When The Dust Settles

Out July 21st

New Soil

The Balimaya Project story begins in Harlesden, north west London, when a young Yahael Camara Onono first encountered the Mandé drumming of his West African heritage. Born to a Nigerian mother and a Senegalese father, Camara Onono grew up surrounded by the rhythms of the diaspora, while also absorbing the multi-genre lingua franca of London’s hybrid music scenes.

 

Mentored by Djembe master Sidiki Dembéle, Camara Onono forged a percussive style grounded in Mandé traditions. He listened to Nahawa Doumbia, Oumou Sangaré, Salif Keita and Ali Farka Touré on the one hand, and Marvin Gaye, Mahalia Jackson, D’Angelo and Vybz Kartel on the other, developing what he calls a “London ear” for the way the city’s jazz, grime and funky house sounds were underpinned by African and Caribbean rhythmic influence. “I’ve always wanted to do something that is an accurate representation of how West African music is perceived in the diaspora, and how it comes into contact with other genres and something that accurately expresses my musical trajectory,” he explains.

 

Cutting his teeth in Afro-Venezuelan 8-piece Family Atlantica and shape-shifting jazz outfit Maisha, his impulse to articulate how the folkloric traditions of West African culture manifested and connected with his experiences as a young Black man living in London was too strong to ignore. And so, in 2019, Balimaya Project was born.

 

Given encouragement and a platform by grassroots enterprise Jazz Re:freshed, he assembled a 16-piece band that straddled generations, social circles and backgrounds, but like him were united by their experience of what he calls the “third culture” of second generation migrants.
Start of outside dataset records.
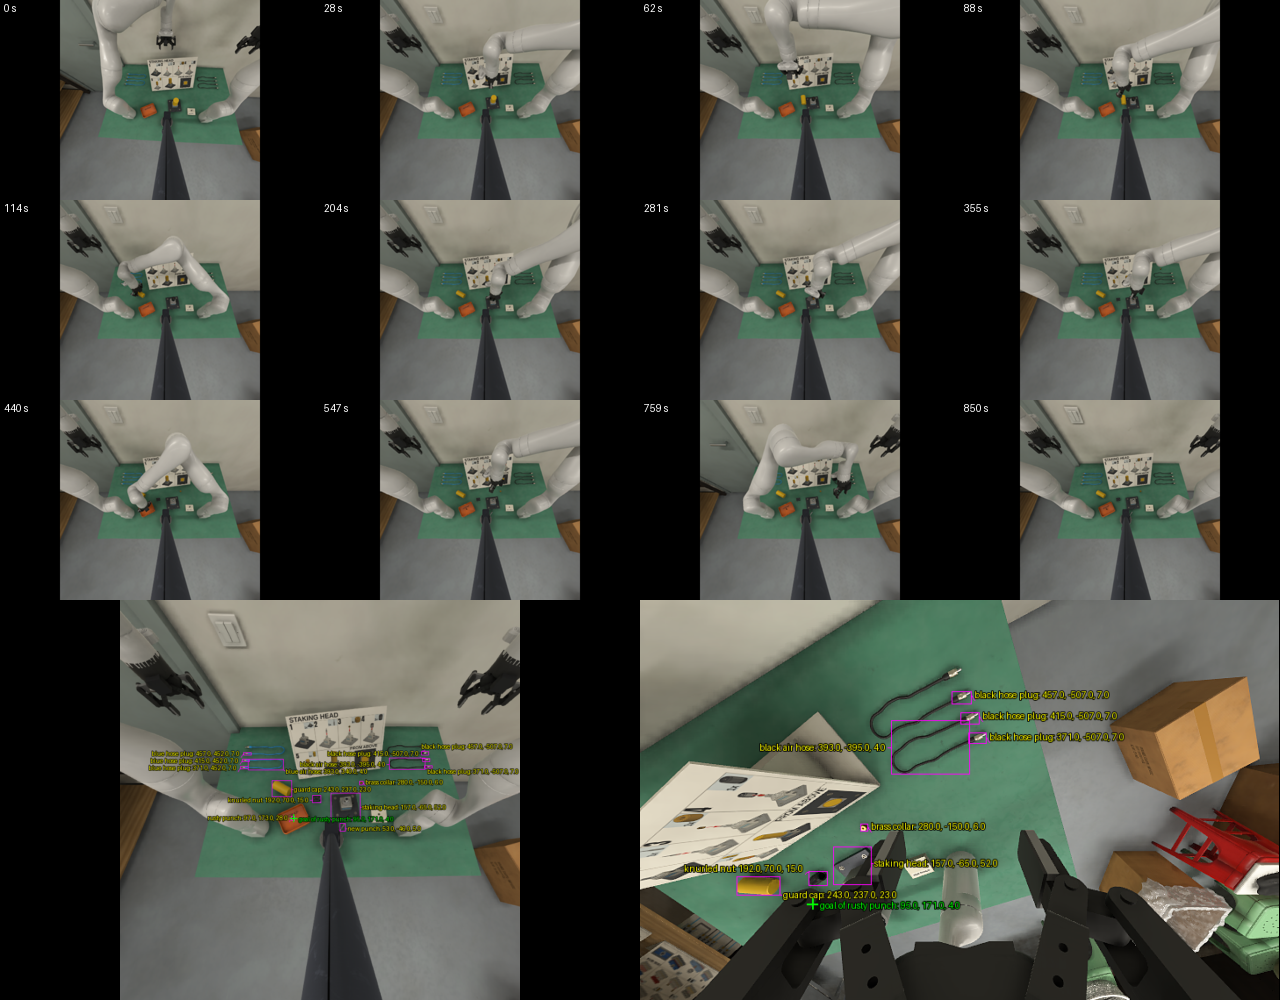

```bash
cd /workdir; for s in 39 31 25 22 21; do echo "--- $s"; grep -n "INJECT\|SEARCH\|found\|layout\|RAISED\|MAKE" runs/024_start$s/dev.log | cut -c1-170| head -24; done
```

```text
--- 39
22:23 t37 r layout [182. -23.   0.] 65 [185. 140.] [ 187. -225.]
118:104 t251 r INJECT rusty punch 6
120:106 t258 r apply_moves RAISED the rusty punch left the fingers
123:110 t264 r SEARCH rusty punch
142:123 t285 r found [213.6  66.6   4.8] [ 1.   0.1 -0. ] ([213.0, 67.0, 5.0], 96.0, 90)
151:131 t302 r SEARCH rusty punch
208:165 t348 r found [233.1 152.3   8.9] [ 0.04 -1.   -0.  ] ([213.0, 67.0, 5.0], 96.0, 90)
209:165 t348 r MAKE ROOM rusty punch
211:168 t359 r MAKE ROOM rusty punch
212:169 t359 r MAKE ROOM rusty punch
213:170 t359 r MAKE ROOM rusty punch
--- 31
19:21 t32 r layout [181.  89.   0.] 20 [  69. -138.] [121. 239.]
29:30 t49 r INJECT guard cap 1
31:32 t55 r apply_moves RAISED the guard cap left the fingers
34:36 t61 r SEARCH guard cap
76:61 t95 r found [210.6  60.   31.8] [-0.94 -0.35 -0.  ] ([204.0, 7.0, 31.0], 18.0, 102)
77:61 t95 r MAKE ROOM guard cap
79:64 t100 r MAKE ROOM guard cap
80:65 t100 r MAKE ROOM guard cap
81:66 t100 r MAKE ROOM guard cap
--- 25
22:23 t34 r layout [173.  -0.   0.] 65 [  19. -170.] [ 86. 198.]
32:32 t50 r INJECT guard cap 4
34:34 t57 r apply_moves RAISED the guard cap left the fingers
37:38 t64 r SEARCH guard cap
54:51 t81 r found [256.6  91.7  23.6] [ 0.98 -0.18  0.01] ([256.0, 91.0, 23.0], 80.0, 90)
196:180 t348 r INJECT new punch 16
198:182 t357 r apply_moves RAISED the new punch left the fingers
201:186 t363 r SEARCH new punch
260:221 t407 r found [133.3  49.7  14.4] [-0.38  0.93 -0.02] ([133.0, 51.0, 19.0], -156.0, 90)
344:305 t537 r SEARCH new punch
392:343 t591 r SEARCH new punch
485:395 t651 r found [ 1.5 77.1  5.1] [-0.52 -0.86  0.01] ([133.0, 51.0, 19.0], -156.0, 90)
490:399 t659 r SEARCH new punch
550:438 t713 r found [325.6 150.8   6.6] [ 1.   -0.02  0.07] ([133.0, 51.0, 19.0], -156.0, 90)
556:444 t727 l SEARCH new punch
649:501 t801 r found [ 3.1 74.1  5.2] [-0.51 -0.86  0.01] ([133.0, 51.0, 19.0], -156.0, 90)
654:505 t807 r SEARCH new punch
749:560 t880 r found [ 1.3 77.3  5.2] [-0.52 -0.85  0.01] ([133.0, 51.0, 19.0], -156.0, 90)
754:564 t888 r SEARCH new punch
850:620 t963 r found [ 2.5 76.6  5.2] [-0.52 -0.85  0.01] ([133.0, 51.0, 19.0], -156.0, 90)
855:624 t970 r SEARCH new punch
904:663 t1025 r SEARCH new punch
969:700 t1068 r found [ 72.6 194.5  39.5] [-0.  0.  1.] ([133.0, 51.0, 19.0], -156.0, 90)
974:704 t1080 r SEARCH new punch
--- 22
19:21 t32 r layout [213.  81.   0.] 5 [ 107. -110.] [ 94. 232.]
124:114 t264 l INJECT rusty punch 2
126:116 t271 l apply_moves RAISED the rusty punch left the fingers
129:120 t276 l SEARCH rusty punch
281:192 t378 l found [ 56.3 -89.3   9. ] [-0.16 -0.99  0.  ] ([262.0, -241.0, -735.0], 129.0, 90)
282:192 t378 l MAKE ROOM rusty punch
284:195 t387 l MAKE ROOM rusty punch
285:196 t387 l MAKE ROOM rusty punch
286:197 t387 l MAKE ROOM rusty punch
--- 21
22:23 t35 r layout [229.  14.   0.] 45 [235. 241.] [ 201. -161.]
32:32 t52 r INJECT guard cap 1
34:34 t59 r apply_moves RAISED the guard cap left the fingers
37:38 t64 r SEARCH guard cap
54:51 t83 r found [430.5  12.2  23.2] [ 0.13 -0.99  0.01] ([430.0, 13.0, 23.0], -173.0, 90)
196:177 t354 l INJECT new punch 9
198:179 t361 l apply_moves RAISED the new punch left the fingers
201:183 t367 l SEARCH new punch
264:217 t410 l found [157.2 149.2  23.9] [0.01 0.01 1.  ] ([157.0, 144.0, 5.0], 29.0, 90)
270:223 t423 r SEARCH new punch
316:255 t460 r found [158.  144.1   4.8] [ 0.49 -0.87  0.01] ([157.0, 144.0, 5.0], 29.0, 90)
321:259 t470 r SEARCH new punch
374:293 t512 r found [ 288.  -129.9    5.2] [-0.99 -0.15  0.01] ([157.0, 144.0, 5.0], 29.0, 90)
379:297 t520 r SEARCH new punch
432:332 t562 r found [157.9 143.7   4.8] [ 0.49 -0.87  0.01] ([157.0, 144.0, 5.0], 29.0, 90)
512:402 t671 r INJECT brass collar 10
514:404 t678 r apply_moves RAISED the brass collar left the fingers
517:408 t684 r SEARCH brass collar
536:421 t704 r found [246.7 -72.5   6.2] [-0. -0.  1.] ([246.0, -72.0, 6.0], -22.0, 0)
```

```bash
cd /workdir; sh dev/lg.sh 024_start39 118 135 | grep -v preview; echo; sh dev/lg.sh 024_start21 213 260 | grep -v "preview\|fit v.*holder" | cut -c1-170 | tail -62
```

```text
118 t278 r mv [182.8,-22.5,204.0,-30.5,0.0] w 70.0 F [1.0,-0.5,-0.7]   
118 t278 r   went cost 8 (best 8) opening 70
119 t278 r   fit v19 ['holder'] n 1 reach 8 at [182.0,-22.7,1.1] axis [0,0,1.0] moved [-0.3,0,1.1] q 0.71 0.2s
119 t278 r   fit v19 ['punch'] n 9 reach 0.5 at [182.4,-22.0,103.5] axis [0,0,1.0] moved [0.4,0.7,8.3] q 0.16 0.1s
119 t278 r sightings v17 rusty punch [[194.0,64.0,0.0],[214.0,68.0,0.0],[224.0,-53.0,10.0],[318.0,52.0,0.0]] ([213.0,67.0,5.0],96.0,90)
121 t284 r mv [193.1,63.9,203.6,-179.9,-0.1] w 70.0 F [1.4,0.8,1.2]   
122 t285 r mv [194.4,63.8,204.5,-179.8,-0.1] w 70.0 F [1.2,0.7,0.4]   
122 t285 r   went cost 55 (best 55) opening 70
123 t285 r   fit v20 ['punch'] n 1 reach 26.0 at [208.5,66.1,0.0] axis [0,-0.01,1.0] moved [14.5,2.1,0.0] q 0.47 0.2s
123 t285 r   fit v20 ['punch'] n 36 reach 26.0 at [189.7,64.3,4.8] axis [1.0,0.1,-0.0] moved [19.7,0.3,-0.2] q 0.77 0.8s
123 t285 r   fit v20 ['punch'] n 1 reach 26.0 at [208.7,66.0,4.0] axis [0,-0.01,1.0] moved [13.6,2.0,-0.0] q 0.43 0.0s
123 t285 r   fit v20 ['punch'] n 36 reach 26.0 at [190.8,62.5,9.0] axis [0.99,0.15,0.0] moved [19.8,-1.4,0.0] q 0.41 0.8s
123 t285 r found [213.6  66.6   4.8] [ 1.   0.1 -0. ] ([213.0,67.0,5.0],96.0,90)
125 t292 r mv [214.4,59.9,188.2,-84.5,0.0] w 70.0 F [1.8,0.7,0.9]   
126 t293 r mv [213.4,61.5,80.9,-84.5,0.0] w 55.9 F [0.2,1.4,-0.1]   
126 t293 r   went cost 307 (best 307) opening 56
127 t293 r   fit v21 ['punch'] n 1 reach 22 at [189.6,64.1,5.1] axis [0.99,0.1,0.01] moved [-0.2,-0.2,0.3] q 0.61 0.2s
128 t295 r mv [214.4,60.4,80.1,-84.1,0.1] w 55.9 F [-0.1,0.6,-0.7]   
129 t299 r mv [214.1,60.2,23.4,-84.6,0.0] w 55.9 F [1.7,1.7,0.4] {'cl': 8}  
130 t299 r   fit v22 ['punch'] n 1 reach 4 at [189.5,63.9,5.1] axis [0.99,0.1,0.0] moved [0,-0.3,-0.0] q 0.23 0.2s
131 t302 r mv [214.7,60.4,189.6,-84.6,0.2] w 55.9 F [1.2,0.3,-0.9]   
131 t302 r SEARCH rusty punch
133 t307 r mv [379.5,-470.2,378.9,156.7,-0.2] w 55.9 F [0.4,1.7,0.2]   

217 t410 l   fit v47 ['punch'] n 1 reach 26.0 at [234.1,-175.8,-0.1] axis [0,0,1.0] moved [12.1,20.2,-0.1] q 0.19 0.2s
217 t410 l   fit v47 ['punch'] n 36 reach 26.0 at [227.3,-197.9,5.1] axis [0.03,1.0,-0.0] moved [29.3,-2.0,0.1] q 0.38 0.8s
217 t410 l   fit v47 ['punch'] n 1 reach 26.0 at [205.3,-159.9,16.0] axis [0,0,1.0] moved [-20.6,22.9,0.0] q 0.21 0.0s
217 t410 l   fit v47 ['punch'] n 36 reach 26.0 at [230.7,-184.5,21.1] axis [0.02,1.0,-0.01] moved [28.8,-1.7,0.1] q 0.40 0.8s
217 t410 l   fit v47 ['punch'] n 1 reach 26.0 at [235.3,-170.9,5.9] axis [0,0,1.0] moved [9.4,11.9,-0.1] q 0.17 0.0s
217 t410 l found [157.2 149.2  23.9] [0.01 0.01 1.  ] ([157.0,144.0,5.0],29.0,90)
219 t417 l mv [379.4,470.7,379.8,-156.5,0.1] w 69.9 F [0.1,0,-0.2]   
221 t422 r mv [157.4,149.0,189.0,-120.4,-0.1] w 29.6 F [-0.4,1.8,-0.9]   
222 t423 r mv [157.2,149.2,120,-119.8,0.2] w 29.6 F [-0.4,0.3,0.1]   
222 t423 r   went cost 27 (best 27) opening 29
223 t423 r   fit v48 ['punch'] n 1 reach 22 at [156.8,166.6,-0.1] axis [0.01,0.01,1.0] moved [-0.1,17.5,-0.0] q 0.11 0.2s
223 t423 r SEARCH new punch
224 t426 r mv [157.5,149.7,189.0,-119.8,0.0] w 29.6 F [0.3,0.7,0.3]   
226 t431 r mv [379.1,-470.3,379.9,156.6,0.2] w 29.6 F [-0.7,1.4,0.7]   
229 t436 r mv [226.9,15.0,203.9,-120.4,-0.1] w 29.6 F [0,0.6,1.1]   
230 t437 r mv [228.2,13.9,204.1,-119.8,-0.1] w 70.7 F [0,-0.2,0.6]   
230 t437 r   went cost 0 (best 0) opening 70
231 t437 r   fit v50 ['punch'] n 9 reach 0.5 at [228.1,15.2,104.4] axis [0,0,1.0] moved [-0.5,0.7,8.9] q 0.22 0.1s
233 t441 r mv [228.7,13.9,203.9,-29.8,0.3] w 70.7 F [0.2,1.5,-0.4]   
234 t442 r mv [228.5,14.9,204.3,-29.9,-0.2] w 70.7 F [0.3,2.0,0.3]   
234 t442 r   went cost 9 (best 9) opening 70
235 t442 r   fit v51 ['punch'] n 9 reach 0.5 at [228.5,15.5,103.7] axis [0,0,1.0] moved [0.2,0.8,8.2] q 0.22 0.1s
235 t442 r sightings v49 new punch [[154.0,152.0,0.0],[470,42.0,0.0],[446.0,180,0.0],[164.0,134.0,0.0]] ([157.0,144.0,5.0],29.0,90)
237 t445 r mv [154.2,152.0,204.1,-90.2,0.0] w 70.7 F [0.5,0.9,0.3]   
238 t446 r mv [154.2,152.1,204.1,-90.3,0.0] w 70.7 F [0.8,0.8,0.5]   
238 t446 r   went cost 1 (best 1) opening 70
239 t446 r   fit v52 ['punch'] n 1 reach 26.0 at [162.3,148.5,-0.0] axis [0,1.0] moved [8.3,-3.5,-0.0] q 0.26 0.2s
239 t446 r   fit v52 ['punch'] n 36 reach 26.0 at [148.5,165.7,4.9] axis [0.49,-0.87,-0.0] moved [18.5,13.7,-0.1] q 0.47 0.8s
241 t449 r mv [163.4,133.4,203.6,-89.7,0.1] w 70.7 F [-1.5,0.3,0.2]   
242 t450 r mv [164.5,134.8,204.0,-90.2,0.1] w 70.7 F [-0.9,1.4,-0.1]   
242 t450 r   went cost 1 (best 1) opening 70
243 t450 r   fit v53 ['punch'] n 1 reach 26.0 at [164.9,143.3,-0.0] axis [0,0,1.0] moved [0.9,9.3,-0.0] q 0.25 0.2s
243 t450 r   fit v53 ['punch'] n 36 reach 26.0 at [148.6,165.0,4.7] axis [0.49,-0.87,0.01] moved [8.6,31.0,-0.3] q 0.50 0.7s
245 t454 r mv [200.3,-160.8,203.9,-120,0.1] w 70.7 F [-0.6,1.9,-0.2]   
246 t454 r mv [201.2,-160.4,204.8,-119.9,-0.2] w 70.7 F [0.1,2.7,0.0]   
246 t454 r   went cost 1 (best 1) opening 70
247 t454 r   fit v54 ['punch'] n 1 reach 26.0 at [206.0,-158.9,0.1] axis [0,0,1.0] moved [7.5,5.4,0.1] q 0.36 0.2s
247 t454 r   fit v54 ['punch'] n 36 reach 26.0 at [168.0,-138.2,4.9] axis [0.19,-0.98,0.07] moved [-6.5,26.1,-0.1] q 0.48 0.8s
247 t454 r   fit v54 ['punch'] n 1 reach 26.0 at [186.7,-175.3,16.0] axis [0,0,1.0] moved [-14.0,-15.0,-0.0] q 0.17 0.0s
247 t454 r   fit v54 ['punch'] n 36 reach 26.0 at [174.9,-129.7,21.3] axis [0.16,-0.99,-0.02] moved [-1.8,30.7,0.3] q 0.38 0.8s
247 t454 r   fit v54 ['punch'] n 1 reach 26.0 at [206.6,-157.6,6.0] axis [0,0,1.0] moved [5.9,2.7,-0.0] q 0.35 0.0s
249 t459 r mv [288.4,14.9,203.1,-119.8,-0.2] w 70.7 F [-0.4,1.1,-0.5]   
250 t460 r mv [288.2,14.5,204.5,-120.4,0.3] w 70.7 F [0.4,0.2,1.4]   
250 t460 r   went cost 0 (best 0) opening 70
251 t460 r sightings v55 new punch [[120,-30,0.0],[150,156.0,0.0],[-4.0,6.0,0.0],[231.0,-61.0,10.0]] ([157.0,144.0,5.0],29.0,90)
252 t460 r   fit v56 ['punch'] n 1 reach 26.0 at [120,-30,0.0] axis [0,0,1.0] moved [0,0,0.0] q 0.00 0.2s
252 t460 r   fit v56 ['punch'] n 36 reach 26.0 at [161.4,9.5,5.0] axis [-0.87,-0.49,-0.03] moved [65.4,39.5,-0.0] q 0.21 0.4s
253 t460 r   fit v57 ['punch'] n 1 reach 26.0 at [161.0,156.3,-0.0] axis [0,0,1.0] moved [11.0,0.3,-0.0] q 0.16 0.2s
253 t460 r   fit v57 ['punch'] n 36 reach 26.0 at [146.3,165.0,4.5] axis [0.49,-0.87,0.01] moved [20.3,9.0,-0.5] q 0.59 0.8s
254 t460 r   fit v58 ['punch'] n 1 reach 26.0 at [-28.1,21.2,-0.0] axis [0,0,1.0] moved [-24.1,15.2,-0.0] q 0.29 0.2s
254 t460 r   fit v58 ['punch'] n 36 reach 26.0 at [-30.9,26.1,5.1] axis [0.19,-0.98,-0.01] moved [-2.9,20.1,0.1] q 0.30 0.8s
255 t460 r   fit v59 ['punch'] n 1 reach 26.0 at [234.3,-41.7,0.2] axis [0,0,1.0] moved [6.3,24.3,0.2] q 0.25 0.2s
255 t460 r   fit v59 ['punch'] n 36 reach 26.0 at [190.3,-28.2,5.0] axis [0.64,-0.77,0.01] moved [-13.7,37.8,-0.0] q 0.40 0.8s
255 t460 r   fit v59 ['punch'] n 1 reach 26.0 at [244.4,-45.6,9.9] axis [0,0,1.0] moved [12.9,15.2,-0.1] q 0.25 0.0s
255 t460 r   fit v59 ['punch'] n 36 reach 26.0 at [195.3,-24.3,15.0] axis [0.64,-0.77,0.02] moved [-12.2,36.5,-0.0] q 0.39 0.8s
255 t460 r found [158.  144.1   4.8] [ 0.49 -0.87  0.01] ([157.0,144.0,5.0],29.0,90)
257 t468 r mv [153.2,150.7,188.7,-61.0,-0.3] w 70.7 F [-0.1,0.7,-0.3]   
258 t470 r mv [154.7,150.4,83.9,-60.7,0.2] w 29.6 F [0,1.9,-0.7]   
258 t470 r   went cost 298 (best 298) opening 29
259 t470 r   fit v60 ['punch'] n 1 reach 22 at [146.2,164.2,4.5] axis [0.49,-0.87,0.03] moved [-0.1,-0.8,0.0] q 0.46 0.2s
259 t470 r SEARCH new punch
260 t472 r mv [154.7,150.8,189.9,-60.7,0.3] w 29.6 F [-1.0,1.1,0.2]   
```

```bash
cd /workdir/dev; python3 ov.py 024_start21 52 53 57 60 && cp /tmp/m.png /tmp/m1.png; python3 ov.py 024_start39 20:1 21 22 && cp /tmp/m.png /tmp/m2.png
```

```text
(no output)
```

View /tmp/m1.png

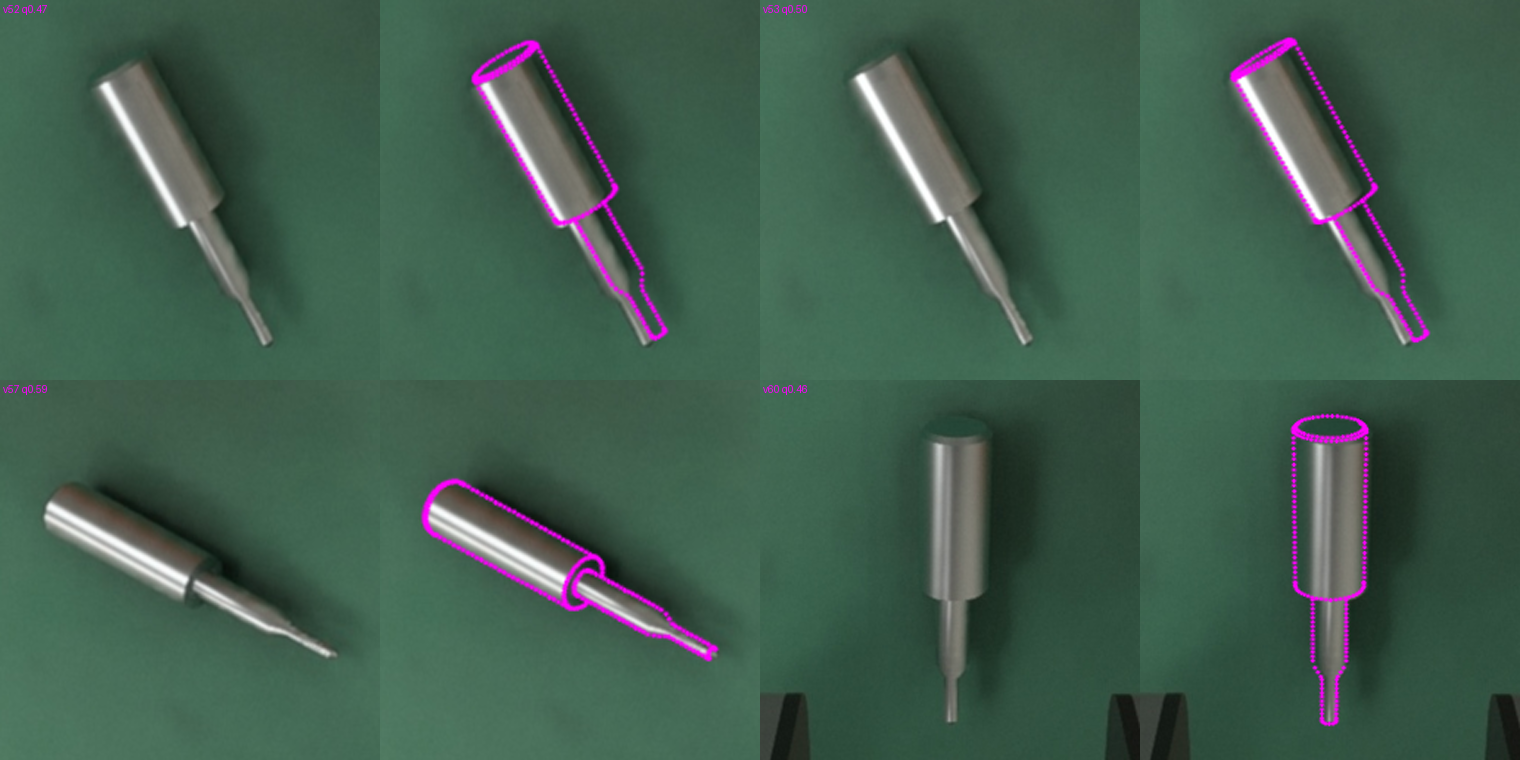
Drawing on the talent and expertise of London-based musicians from Burkina Faso to the Gambia, Balimaya Project sought to engage intentionally with the musical and cultural nuances so often overlooked in the discourse around music from the African continent.

 

“What I want Balimaya Project to do is to force people to look at this music in its specificity,” he expands. “Not only is this the folklore but this is how it has developed, and how the children of that folklore have taken it and perceive it, because it’s very much contemporary and very much alive.”

 

In 2021, Balimaya Project released their debut album Wolo So, and they haven’t looked back. Drawing comparisons with Fela Kuti’s Egypt 80 and Sun Ra’s Arkestra for the sheer power and scale of the band, this celebration of collective polyrhythms, blazing frontline horns & virtuosic kora styling was a statement of arrival. A Guardian album of the year and Songlines’ newcomer award followed, propelling the band from relative obscurity to the top of line-ups at festivals around the world, from Supersonic Jazz in Amsterdam to SXSW in Austin, Texas. In early 2023, Camara Onono realised a dream to bring the band back to Senegal to perform.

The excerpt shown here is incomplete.